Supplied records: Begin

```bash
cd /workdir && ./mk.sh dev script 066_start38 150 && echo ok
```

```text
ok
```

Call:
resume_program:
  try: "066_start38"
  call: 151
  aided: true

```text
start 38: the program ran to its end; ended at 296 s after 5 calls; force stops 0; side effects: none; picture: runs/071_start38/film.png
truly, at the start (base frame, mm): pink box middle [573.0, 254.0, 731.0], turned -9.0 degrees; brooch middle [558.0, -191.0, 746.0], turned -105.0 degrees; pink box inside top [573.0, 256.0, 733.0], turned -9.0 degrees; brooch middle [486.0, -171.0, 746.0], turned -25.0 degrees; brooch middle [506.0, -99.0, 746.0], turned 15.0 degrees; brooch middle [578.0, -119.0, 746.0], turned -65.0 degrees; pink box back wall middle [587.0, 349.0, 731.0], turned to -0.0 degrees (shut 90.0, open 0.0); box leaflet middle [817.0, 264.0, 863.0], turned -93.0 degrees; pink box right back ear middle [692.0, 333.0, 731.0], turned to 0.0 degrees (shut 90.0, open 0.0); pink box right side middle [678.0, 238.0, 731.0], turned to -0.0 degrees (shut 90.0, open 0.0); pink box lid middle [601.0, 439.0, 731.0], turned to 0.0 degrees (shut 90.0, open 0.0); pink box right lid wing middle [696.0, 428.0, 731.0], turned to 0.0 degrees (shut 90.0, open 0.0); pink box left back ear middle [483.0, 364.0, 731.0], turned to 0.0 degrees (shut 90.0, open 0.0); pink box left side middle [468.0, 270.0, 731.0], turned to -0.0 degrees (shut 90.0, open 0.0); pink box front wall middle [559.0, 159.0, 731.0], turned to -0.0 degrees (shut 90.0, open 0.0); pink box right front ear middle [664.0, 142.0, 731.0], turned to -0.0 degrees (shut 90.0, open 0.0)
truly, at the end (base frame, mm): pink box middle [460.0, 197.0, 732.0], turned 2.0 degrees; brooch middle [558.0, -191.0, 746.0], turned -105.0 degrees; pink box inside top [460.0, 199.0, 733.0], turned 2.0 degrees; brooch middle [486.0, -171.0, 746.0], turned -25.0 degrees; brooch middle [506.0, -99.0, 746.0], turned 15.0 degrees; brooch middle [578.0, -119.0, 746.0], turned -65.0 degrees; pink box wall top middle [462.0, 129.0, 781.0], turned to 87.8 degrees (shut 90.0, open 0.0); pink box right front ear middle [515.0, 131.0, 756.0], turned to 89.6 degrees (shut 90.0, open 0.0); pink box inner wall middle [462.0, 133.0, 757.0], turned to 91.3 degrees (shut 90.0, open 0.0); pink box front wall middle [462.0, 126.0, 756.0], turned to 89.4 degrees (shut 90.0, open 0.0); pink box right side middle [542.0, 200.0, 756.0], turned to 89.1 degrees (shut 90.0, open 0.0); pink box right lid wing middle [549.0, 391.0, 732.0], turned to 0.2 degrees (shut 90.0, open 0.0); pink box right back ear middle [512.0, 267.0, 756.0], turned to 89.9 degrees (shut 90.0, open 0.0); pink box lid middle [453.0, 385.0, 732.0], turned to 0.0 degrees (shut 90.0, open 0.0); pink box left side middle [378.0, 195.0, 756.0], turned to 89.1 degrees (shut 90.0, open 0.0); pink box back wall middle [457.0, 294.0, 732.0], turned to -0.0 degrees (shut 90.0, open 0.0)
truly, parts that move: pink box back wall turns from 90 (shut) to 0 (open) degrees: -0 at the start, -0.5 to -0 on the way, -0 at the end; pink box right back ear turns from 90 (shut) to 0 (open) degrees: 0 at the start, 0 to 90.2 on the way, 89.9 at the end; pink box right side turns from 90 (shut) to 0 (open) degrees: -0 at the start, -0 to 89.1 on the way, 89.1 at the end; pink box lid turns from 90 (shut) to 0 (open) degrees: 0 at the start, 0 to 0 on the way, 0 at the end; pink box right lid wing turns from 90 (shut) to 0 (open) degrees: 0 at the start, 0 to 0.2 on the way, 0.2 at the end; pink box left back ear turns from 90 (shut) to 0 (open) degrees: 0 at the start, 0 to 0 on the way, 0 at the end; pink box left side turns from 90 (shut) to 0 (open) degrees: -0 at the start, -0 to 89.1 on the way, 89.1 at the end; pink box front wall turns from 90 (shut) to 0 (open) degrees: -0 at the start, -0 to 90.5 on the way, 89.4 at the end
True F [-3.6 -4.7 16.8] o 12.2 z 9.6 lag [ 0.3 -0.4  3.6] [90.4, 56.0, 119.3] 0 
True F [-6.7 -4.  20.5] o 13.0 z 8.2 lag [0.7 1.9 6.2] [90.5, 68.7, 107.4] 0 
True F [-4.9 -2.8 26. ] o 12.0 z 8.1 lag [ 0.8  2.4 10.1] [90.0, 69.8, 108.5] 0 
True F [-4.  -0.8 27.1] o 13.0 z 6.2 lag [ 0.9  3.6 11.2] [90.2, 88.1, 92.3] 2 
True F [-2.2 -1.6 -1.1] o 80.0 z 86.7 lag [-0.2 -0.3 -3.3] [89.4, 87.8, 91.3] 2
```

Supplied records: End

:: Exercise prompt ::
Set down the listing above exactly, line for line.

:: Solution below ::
```bash
cd /workdir && ./mk.sh dev script 066_start38 150 && echo ok
```

```text
ok
```

Call:
resume_program:
  try: "066_start38"
  call: 151
  aided: true

```text
start 38: the program ran to its end; ended at 296 s after 5 calls; force stops 0; side effects: none; picture: runs/071_start38/film.png
truly, at the start (base frame, mm): pink box middle [573.0, 254.0, 731.0], turned -9.0 degrees; brooch middle [558.0, -191.0, 746.0], turned -105.0 degrees; pink box inside top [573.0, 256.0, 733.0], turned -9.0 degrees; brooch middle [486.0, -171.0, 746.0], turned -25.0 degrees; brooch middle [506.0, -99.0, 746.0], turned 15.0 degrees; brooch middle [578.0, -119.0, 746.0], turned -65.0 degrees; pink box back wall middle [587.0, 349.0, 731.0], turned to -0.0 degrees (shut 90.0, open 0.0); box leaflet middle [817.0, 264.0, 863.0], turned -93.0 degrees; pink box right back ear middle [692.0, 333.0, 731.0], turned to 0.0 degrees (shut 90.0, open 0.0); pink box right side middle [678.0, 238.0, 731.0], turned to -0.0 degrees (shut 90.0, open 0.0); pink box lid middle [601.0, 439.0, 731.0], turned to 0.0 degrees (shut 90.0, open 0.0); pink box right lid wing middle [696.0, 428.0, 731.0], turned to 0.0 degrees (shut 90.0, open 0.0); pink box left back ear middle [483.0, 364.0, 731.0], turned to 0.0 degrees (shut 90.0, open 0.0); pink box left side middle [468.0, 270.0, 731.0], turned to -0.0 degrees (shut 90.0, open 0.0); pink box front wall middle [559.0, 159.0, 731.0], turned to -0.0 degrees (shut 90.0, open 0.0); pink box right front ear middle [664.0, 142.0, 731.0], turned to -0.0 degrees (shut 90.0, open 0.0)
truly, at the end (base frame, mm): pink box middle [460.0, 197.0, 732.0], turned 2.0 degrees; brooch middle [558.0, -191.0, 746.0], turned -105.0 degrees; pink box inside top [460.0, 199.0, 733.0], turned 2.0 degrees; brooch middle [486.0, -171.0, 746.0], turned -25.0 degrees; brooch middle [506.0, -99.0, 746.0], turned 15.0 degrees; brooch middle [578.0, -119.0, 746.0], turned -65.0 degrees; pink box wall top middle [462.0, 129.0, 781.0], turned to 87.8 degrees (shut 90.0, open 0.0); pink box right front ear middle [515.0, 131.0, 756.0], turned to 89.6 degrees (shut 90.0, open 0.0); pink box inner wall middle [462.0, 133.0, 757.0], turned to 91.3 degrees (shut 90.0, open 0.0); pink box front wall middle [462.0, 126.0, 756.0], turned to 89.4 degrees (shut 90.0, open 0.0); pink box right side middle [542.0, 200.0, 756.0], turned to 89.1 degrees (shut 90.0, open 0.0); pink box right lid wing middle [549.0, 391.0, 732.0], turned to 0.2 degrees (shut 90.0, open 0.0); pink box right back ear middle [512.0, 267.0, 756.0], turned to 89.9 degrees (shut 90.0, open 0.0); pink box lid middle [453.0, 385.0, 732.0], turned to 0.0 degrees (shut 90.0, open 0.0); pink box left side middle [378.0, 195.0, 756.0], turned to 89.1 degrees (shut 90.0, open 0.0); pink box back wall middle [457.0, 294.0, 732.0], turned to -0.0 degrees (shut 90.0, open 0.0)
truly, parts that move: pink box back wall turns from 90 (shut) to 0 (open) degrees: -0 at the start, -0.5 to -0 on the way, -0 at the end; pink box right back ear turns from 90 (shut) to 0 (open) degrees: 0 at the start, 0 to 90.2 on the way, 89.9 at the end; pink box right side turns from 90 (shut) to 0 (open) degrees: -0 at the start, -0 to 89.1 on the way, 89.1 at the end; pink box lid turns from 90 (shut) to 0 (open) degrees: 0 at the start, 0 to 0 on the way, 0 at the end; pink box right lid wing turns from 90 (shut) to 0 (open) degrees: 0 at the start, 0 to 0.2 on the way, 0.2 at the end; pink box left back ear turns from 90 (shut) to 0 (open) degrees: 0 at the start, 0 to 0 on the way, 0 at the end; pink box left side turns from 90 (shut) to 0 (open) degrees: -0 at the start, -0 to 89.1 on the way, 89.1 at the end; pink box front wall turns from 90 (shut) to 0 (open) degrees: -0 at the start, -0 to 90.5 on the way, 89.4 at the end
True F [-3.6 -4.7 16.8] o 12.2 z 9.6 lag [ 0.3 -0.4  3.6] [90.4, 56.0, 119.3] 0 
True F [-6.7 -4.  20.5] o 13.0 z 8.2 lag [0.7 1.9 6.2] [90.5, 68.7, 107.4] 0 
True F [-4.9 -2.8 26. ] o 12.0 z 8.1 lag [ 0.8  2.4 10.1] [90.0, 69.8, 108.5] 0 
True F [-4.  -0.8 27.1] o 13.0 z 6.2 lag [ 0.9  3.6 11.2] [90.2, 88.1, 92.3] 2 
True F [-2.2 -1.6 -1.1] o 80.0 z 86.7 lag [-0.2 -0.3 -3.3] [89.4, 87.8, 91.3] 2
```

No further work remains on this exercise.